Tuesday, June 25, 2013

Ooh la la, l'été!


It’s Summertime? Who Knew?


Tucson Coffeehouse Poetry Writers topic for June: surviving the summer heat

In Cottonwood, the air outside is hotter than that Rolex watch you’re wearing, which, coincidentally, is similar— no, it's exactly like the one some kindly gentleman reported missing from his limo just a minute after you showed up.


And yesterday the temp in Red Rock topped a high seen only on the first and fifteenth -- payday, if I'm not mistaken, for your brother Curly. By the way, you oughta have that chat with him before your daddy finds his stash.

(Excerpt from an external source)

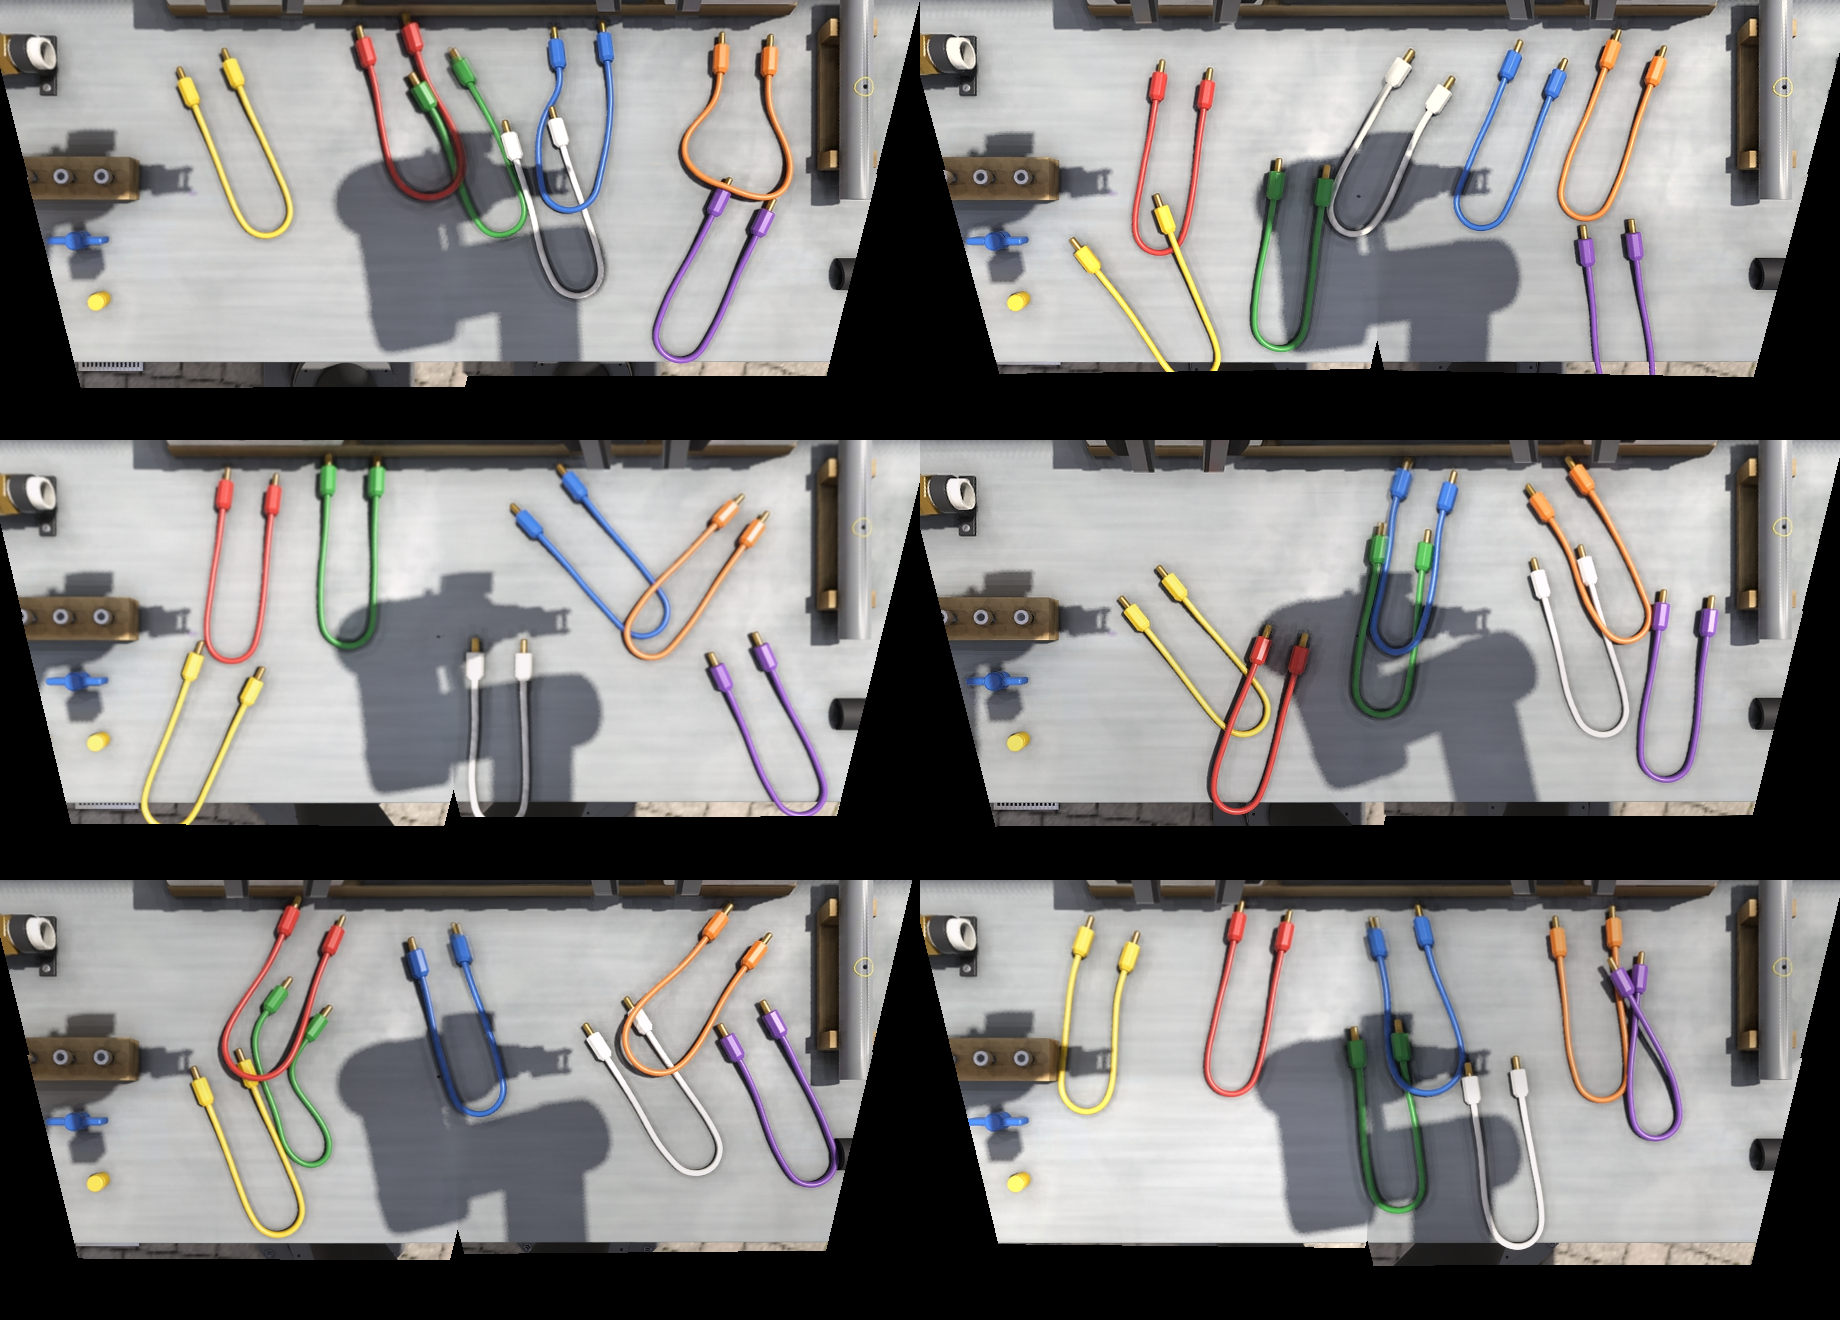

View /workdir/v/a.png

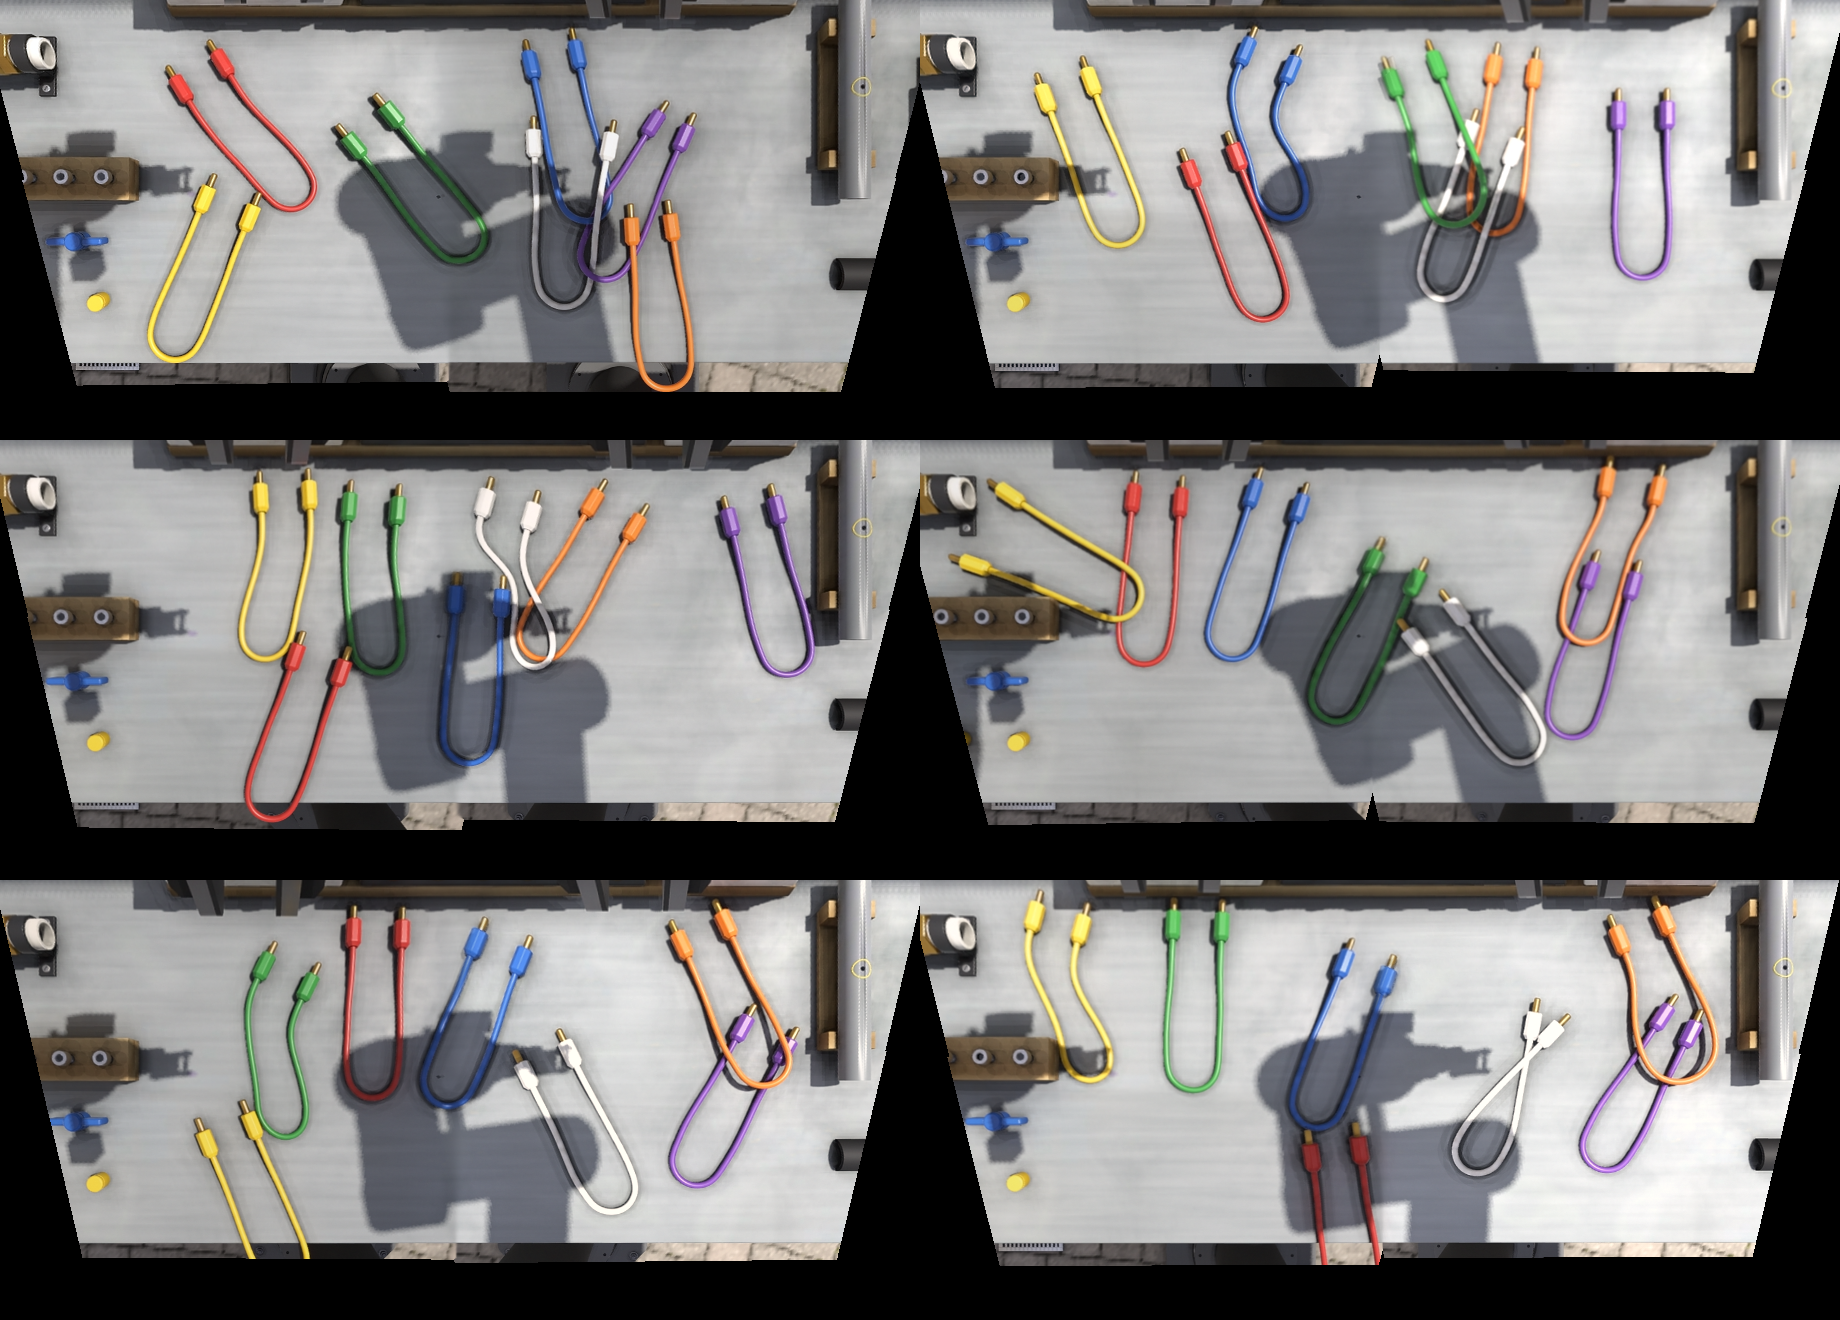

Bonjour and ooh la la, cherie, the air is sticky where it rises off the Mississippi, Natchez, and the Rio Grande. Hot. Damn hot. We oughta all go fishin’. Wednesday Tommy caught a trout, and by the time he landed her, that mama, cross my heart, was fried on both sides, golden brown and seasoned to perfection.


Here's a question: What's to do in Gila Bend in mid-July? Slip on your moccasins along about two-thirty. Find yourself a sunny parking lot and walk a block. Now take your shoes off. Voila! What you got? Beef jerky, mi amigo!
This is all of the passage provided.